The Canadian economy expanded by 0.4% in November. This was more than enough to offset the prior month’s upwardly revised 0.2% contraction (initially reported as -0.3%).
The goods-producing industries came back to life, expanding 0.9% during the month, led by mining and quarrying (+1.4%), manufacturing (+1.4%), and construction (+1.1%), all of which rebounded from their October contractions. Within the manufacturing sector, gains were fairly widespread, with output rising by more than 3% on the month in a number of industries, including electrical equipment, chemicals, petroleum and coal products, and machinery manufacturing. Transportation equipment manufacturing fell for a third consecutive month (-0.6%), with the ‘miscellaneous’ category leading the way lower (-5.4%).
On the service-producing side of the economy, it was a generally positive story, as output rose 0.2% in November.
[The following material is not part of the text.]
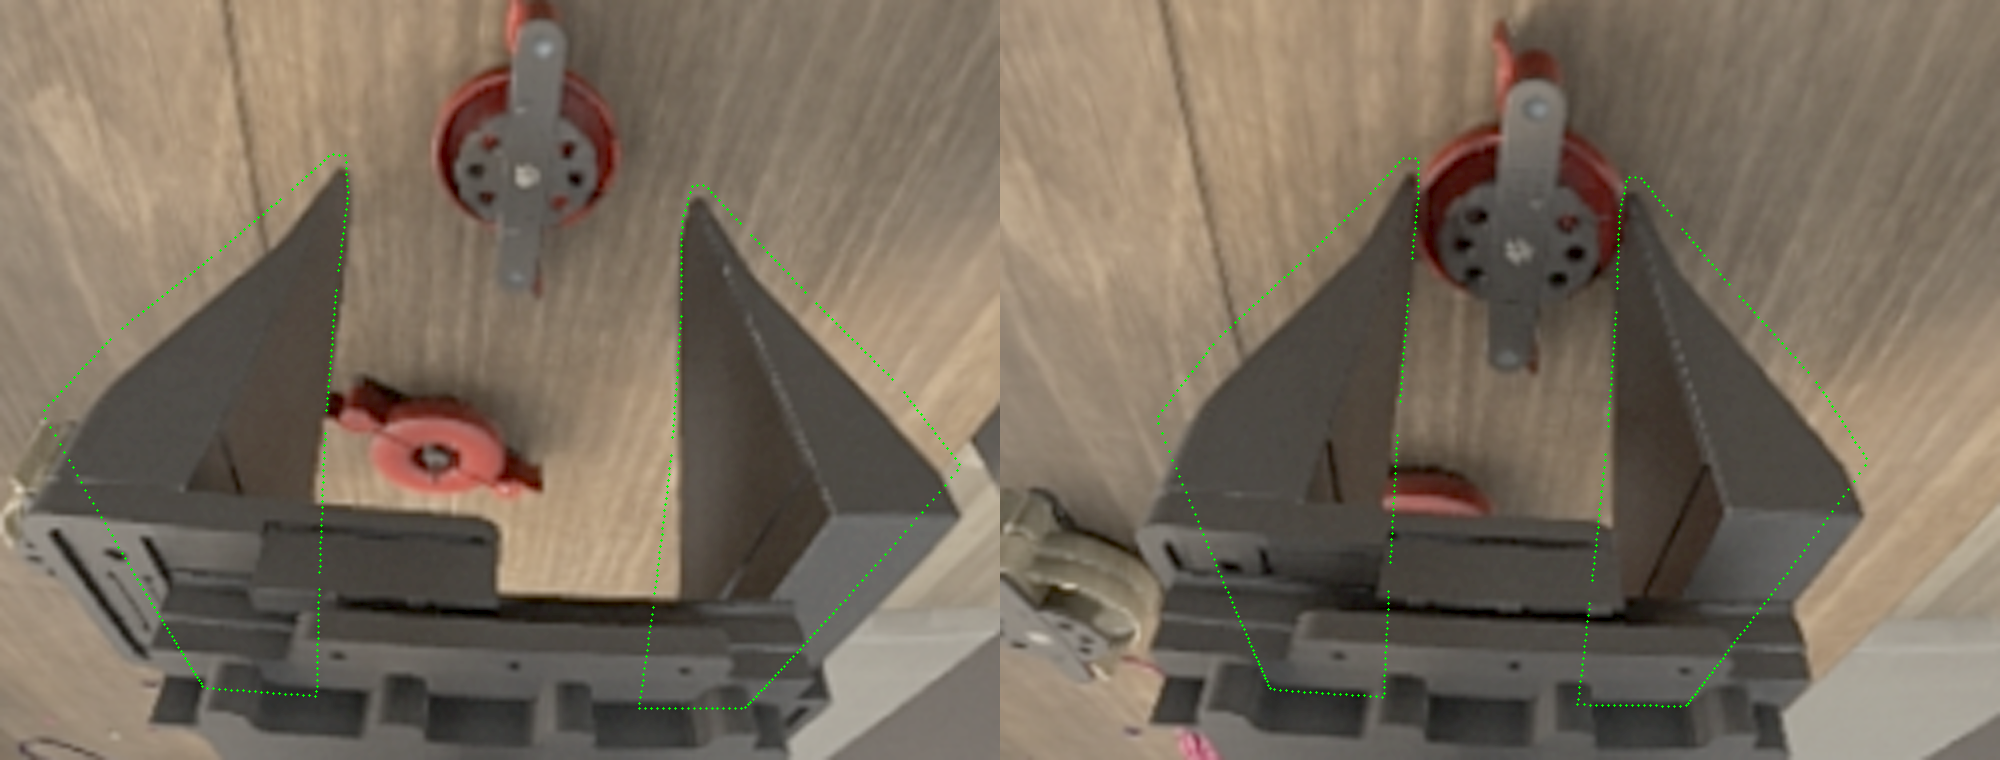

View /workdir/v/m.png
Leading the way was finance and insurance (+1.5%; its largest gain in nearly two years), while healthy gains were also recorded in the retail trade (+0.7%), management (+0.4%), and transportation (+0.4%) sectors.
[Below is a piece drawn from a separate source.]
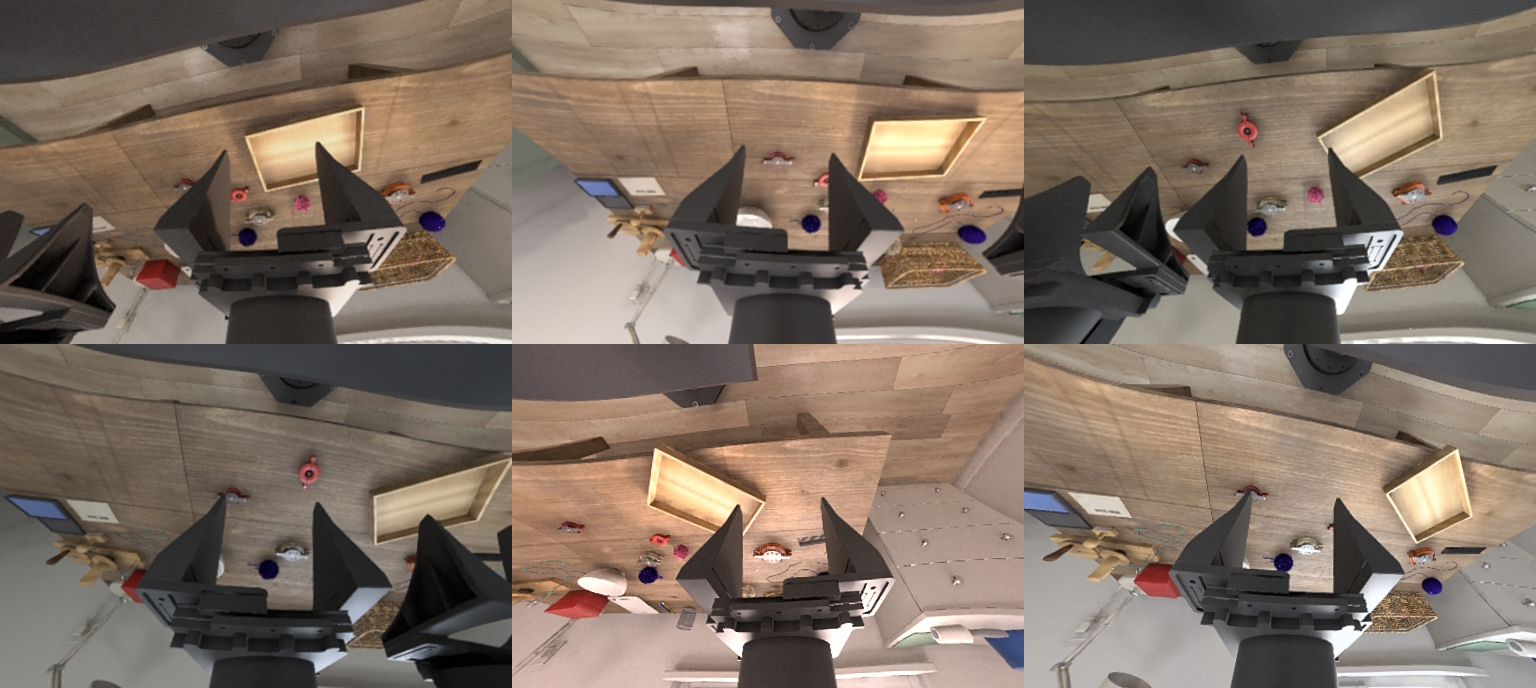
Canadians were busy in November, resulting in one of the healthiest monthly GDP reports in recent memory. Gains were fairly widespread, with manufacturing nearly reversing the previous month’s losses, while the service side of the economy saw continued growth (although historic revisions undid what was shaping up to be a 15 month expansion streak). The healthy November GDP figures add to the evidence that the Canadian economy continues to shake off some of the setbacks earlier in the year.
For the Bank of Canada, the November GDP figures are not likely to move the needle very much. Growth in the fourth quarter of 2016 is likely to come in ahead of the Bank’s expectations of 1.5%, but a significant amount of economic slack will nevertheless remain. As such, the Bank of Canada will probably be happy to leave its policy interest rate at 0.50% well into the future, helping to support the ongoing absorption of the remaining slack.